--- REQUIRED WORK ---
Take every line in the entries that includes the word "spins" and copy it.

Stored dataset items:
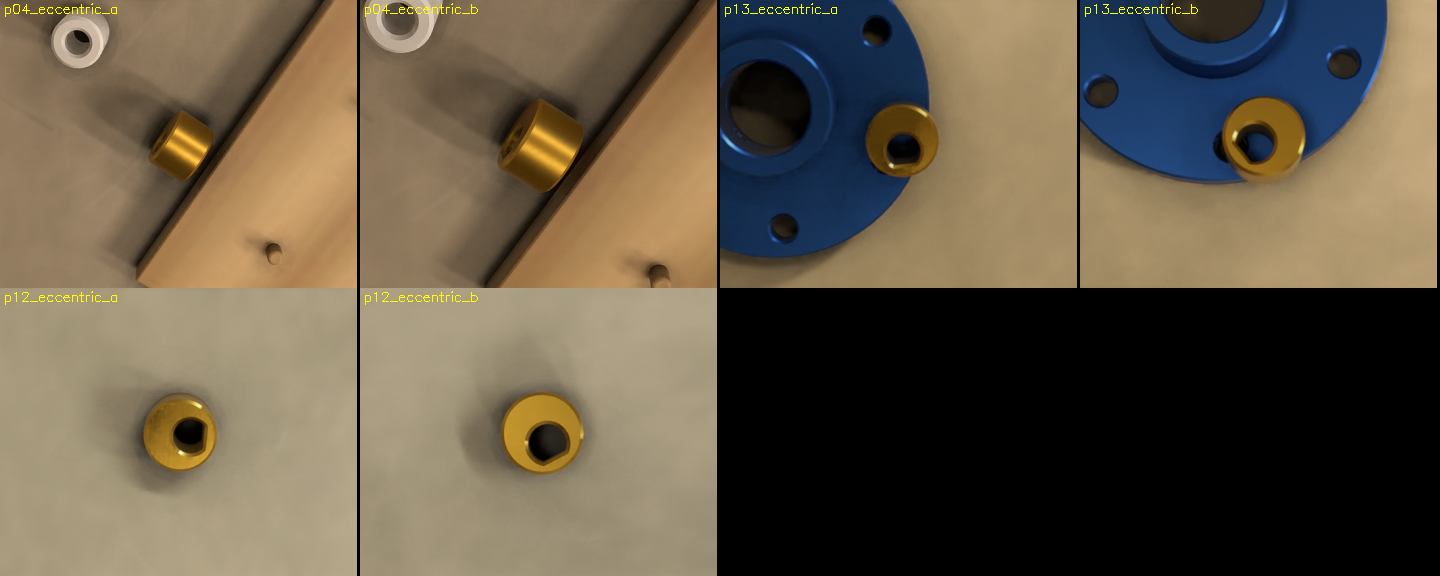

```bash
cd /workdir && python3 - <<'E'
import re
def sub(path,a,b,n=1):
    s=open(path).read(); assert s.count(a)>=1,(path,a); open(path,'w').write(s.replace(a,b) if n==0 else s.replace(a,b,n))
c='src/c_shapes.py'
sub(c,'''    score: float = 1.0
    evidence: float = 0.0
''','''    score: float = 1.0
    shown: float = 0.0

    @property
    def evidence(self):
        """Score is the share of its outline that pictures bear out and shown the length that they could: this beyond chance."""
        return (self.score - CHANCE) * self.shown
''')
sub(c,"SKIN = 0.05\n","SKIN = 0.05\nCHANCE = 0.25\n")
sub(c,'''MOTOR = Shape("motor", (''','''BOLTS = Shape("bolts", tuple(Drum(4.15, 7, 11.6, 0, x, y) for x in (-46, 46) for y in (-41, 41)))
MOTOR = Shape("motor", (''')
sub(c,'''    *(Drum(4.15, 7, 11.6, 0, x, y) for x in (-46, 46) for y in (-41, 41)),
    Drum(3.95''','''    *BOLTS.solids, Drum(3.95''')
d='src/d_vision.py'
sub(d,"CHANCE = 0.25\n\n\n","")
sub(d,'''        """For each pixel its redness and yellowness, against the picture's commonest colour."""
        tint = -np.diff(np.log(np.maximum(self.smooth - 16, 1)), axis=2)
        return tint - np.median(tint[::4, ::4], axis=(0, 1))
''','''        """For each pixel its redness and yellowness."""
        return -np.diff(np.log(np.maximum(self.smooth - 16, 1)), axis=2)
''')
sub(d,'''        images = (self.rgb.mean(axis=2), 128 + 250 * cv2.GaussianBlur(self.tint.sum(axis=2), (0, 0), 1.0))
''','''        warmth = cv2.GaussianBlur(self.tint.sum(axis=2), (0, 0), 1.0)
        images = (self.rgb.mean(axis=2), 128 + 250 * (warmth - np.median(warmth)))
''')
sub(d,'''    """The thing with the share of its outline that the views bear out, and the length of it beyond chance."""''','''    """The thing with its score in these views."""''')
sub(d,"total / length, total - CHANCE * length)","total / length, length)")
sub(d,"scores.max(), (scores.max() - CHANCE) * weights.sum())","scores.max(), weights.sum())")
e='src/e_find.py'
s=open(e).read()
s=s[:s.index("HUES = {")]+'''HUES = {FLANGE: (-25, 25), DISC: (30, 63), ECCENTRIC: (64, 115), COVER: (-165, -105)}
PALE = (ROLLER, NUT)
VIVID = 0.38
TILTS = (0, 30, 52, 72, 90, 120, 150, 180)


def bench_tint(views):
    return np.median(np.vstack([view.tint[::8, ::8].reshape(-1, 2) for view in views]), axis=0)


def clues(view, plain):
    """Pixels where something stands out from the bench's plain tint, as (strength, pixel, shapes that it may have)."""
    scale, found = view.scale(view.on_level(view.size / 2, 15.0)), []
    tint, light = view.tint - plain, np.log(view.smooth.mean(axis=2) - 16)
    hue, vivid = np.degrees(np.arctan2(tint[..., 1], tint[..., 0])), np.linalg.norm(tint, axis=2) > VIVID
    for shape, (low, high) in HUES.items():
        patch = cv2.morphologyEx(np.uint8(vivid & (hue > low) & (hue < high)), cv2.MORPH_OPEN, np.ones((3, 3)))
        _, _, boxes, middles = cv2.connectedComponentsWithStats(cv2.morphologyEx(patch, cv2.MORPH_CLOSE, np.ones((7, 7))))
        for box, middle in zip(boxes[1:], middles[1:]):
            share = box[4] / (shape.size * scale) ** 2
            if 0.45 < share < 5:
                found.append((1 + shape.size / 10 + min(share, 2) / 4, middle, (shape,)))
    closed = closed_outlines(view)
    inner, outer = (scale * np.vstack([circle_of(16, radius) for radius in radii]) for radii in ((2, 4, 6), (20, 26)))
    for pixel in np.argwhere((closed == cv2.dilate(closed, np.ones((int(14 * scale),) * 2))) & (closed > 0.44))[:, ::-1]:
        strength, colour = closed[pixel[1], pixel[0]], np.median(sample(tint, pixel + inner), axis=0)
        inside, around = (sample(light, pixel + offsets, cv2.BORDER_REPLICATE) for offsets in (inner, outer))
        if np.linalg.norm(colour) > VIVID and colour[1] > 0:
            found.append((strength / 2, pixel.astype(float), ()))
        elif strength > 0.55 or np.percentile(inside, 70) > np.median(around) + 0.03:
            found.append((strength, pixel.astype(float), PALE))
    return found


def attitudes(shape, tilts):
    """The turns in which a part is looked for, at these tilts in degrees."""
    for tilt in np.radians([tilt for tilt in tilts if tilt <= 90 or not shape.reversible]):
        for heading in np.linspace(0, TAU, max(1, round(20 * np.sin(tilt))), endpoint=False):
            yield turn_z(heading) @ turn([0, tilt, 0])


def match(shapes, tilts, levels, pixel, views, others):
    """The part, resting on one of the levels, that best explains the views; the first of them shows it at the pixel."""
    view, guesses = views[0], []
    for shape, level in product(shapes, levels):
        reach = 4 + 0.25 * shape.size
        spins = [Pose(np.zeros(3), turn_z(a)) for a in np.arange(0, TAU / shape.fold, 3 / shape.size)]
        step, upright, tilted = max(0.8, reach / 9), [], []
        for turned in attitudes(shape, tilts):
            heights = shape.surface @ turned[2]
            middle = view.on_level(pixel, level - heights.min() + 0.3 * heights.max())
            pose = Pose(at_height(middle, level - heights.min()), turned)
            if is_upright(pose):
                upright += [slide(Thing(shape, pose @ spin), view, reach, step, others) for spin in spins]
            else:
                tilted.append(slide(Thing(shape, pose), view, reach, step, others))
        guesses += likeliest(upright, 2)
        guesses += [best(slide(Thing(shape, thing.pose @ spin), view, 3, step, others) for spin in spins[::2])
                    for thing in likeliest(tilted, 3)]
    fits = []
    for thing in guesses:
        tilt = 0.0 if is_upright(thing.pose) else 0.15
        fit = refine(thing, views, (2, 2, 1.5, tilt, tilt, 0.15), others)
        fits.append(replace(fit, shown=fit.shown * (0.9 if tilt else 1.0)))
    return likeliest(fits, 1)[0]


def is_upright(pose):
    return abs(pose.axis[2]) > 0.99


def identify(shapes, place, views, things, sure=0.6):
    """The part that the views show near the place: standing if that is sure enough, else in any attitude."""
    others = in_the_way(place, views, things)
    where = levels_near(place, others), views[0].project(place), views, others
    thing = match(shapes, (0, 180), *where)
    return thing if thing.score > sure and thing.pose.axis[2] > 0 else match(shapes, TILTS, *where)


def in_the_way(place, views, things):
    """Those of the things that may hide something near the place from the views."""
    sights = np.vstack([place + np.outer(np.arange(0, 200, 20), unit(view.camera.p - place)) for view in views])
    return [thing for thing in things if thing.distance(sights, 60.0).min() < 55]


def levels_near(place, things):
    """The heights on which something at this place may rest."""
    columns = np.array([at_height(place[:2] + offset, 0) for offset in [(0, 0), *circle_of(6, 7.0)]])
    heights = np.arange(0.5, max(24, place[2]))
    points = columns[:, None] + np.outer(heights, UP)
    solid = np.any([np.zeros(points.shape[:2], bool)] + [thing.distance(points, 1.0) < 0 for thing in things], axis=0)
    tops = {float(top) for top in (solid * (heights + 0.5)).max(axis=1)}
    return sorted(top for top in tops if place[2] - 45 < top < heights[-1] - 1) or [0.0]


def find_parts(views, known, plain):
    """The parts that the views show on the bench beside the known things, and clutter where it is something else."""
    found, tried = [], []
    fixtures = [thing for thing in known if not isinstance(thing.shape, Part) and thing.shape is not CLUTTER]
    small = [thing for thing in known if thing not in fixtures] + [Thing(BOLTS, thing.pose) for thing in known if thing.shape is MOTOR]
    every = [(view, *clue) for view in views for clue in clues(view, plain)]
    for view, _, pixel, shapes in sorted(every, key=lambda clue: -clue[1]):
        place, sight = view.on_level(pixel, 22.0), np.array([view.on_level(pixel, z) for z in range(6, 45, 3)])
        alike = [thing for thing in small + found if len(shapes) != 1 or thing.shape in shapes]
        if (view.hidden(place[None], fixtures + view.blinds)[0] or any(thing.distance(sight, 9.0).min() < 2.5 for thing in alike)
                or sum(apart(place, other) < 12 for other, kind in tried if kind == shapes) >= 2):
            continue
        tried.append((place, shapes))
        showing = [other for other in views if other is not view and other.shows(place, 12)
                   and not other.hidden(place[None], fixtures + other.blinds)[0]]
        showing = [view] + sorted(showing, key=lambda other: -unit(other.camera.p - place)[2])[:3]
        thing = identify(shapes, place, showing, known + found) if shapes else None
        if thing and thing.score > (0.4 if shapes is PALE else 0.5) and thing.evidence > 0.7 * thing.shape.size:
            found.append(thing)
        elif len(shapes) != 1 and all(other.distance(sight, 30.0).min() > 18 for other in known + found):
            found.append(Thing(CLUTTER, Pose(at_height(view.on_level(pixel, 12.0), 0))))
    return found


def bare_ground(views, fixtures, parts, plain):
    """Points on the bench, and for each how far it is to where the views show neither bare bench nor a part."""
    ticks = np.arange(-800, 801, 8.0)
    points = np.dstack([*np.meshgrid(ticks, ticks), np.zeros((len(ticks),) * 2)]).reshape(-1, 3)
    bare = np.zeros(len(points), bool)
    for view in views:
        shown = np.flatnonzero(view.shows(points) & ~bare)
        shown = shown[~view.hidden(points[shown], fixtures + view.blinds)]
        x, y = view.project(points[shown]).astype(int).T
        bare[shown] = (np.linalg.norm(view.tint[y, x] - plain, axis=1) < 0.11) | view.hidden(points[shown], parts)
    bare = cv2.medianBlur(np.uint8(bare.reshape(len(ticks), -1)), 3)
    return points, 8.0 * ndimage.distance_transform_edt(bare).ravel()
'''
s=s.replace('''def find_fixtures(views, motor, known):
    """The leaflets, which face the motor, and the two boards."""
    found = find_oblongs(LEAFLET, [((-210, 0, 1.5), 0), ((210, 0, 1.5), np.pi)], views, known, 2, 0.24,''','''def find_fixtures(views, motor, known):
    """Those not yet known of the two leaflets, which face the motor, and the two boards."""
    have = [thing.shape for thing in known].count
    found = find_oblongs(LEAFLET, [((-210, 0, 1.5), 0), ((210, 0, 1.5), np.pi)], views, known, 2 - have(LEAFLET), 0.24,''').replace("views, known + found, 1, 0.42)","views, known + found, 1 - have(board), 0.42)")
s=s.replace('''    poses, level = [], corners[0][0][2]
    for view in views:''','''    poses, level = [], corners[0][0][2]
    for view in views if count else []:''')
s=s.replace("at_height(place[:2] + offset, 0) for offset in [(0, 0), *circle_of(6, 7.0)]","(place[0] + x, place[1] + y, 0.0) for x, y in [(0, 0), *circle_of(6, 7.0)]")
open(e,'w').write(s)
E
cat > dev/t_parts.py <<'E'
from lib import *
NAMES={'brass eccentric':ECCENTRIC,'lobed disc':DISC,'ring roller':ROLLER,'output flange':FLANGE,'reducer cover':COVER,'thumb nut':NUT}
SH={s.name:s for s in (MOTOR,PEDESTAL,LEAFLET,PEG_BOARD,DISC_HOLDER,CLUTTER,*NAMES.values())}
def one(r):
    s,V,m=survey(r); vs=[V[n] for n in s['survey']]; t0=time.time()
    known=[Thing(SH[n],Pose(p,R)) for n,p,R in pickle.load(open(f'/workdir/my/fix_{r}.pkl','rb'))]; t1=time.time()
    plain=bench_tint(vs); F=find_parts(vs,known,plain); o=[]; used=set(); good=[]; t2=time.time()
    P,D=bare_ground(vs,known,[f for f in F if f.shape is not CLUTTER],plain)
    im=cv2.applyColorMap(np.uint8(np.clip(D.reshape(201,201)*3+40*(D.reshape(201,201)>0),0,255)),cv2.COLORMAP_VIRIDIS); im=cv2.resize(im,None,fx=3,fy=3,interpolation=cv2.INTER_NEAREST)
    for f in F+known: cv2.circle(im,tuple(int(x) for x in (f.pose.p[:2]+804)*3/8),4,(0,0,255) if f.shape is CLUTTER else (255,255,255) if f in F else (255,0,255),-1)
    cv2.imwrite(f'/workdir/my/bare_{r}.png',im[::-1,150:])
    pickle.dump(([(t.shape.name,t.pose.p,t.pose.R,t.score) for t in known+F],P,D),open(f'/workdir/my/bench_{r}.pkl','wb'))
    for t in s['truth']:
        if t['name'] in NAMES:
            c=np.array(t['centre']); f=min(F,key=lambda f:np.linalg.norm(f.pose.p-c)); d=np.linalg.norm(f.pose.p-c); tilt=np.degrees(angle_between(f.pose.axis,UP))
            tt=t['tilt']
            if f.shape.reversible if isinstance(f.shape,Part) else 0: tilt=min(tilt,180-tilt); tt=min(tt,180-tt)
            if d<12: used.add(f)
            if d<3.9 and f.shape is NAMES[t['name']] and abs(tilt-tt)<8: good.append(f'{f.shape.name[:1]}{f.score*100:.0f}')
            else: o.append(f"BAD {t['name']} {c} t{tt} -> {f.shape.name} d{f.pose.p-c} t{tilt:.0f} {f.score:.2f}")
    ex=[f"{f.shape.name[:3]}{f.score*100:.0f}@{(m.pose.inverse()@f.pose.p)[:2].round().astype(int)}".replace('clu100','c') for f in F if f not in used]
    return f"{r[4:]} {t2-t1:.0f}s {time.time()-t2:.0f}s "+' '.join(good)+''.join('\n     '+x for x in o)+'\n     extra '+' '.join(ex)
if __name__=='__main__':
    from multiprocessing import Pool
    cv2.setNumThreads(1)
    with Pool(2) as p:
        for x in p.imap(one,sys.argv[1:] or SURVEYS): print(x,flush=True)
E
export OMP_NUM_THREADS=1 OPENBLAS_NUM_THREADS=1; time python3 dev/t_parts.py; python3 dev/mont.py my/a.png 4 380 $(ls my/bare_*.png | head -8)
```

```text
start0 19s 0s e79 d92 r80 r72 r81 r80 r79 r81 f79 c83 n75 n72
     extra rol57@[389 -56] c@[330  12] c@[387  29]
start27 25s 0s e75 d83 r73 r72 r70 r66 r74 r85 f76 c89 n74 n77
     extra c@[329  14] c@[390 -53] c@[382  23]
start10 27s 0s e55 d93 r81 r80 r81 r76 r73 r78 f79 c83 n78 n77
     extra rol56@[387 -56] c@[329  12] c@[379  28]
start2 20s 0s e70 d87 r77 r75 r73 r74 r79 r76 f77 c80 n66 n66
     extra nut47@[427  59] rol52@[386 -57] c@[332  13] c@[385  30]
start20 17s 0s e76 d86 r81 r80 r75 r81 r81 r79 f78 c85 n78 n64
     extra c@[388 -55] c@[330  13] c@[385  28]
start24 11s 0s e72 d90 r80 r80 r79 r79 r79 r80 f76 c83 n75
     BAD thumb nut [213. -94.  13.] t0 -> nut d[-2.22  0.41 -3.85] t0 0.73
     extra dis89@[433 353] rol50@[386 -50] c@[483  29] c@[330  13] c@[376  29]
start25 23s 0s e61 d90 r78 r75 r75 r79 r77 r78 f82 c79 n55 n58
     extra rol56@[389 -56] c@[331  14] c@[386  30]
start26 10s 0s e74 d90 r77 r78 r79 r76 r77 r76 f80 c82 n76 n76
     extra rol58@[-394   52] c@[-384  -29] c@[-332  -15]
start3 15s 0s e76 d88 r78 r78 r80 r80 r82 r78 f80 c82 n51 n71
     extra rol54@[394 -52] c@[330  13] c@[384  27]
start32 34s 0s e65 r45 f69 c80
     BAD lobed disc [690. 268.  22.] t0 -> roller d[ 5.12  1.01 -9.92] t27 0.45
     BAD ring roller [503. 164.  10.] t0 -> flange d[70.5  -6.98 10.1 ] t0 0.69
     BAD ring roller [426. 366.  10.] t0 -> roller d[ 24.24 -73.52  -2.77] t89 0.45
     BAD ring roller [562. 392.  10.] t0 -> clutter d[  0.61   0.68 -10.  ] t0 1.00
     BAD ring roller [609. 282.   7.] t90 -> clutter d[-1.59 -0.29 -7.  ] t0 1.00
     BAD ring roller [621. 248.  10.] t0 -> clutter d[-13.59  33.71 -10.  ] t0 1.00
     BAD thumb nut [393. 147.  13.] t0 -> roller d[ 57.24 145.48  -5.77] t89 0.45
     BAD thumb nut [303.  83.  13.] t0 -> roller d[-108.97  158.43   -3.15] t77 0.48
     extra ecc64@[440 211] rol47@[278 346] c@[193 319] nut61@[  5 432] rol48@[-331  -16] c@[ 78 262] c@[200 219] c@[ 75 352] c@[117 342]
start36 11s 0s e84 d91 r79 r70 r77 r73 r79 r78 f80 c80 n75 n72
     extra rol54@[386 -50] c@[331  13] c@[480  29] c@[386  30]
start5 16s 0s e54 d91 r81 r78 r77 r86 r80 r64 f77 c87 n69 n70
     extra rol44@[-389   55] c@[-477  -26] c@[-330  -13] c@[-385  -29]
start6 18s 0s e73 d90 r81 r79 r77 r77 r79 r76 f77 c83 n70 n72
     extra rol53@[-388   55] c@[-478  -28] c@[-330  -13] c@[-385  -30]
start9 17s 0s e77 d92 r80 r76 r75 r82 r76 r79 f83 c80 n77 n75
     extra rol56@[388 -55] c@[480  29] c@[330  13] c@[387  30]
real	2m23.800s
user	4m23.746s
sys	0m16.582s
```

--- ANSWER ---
        spins = [Pose(np.zeros(3), turn_z(a)) for a in np.arange(0, TAU / shape.fold, 3 / shape.size)]
                upright += [slide(Thing(shape, pose @ spin), view, reach, step, others) for spin in spins]
        guesses += [best(slide(Thing(shape, thing.pose @ spin), view, 3, step, others) for spin in spins[::2])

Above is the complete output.